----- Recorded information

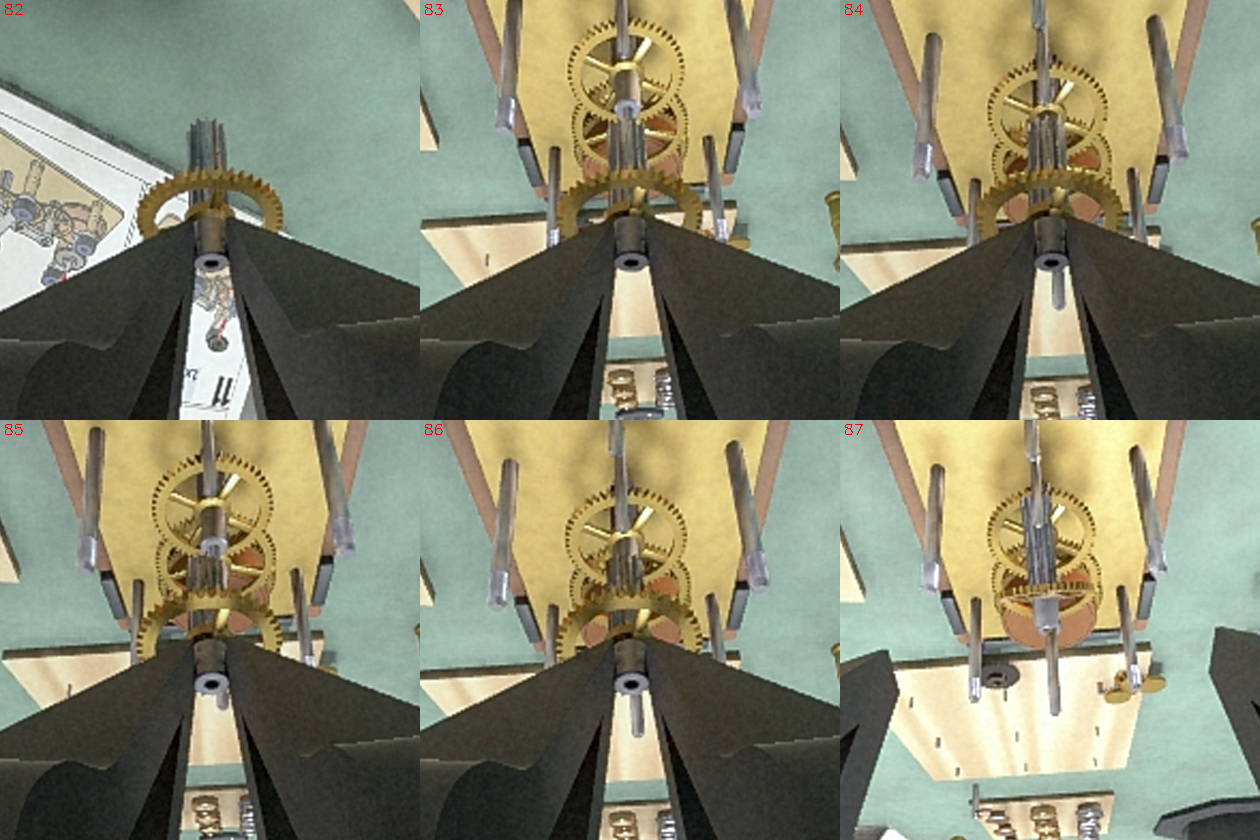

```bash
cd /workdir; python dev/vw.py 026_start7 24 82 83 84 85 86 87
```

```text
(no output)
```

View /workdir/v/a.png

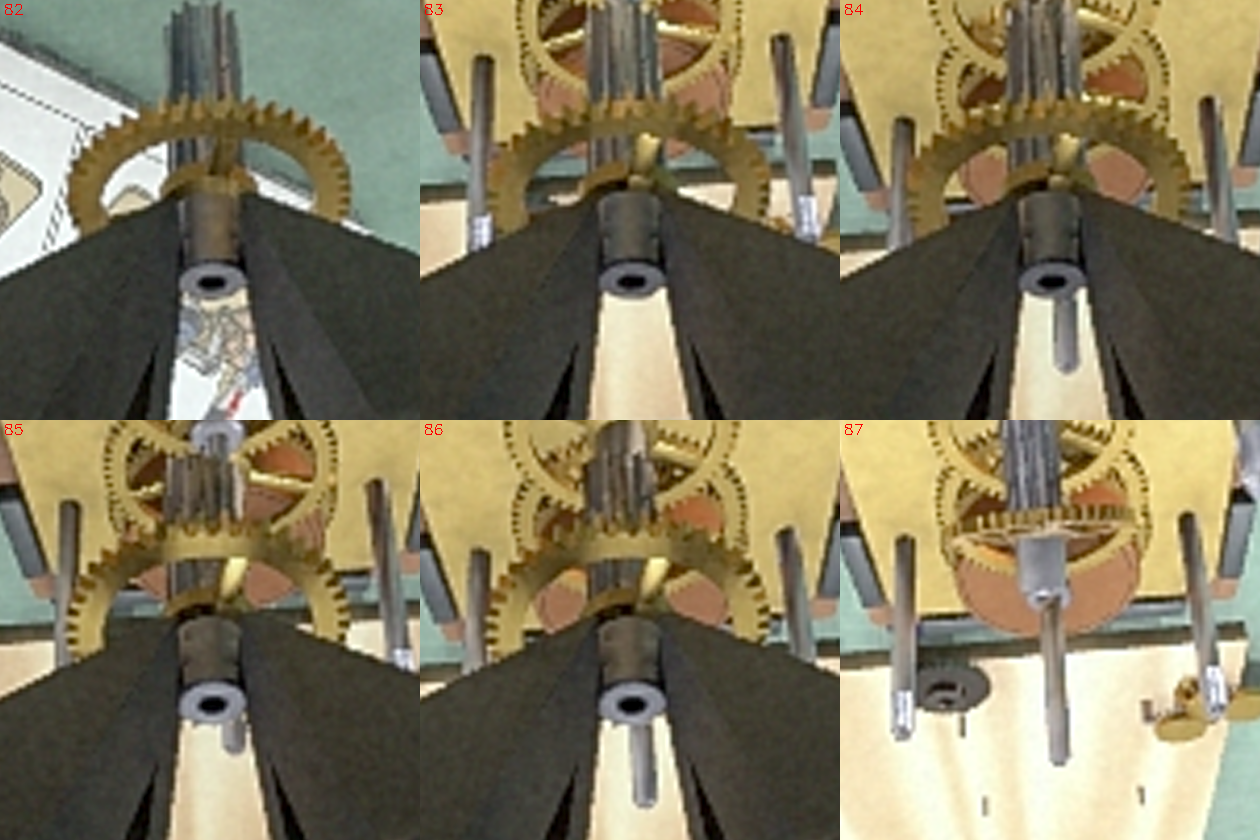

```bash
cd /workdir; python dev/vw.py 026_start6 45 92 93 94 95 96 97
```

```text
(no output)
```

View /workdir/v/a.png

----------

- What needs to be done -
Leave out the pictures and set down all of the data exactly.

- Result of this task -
```bash
cd /workdir; python dev/vw.py 026_start7 24 82 83 84 85 86 87
```

```text
(no output)
```

View /workdir/v/a.png


```bash
cd /workdir; python dev/vw.py 026_start6 45 92 93 94 95 96 97
```

```text
(no output)
```

View /workdir/v/a.png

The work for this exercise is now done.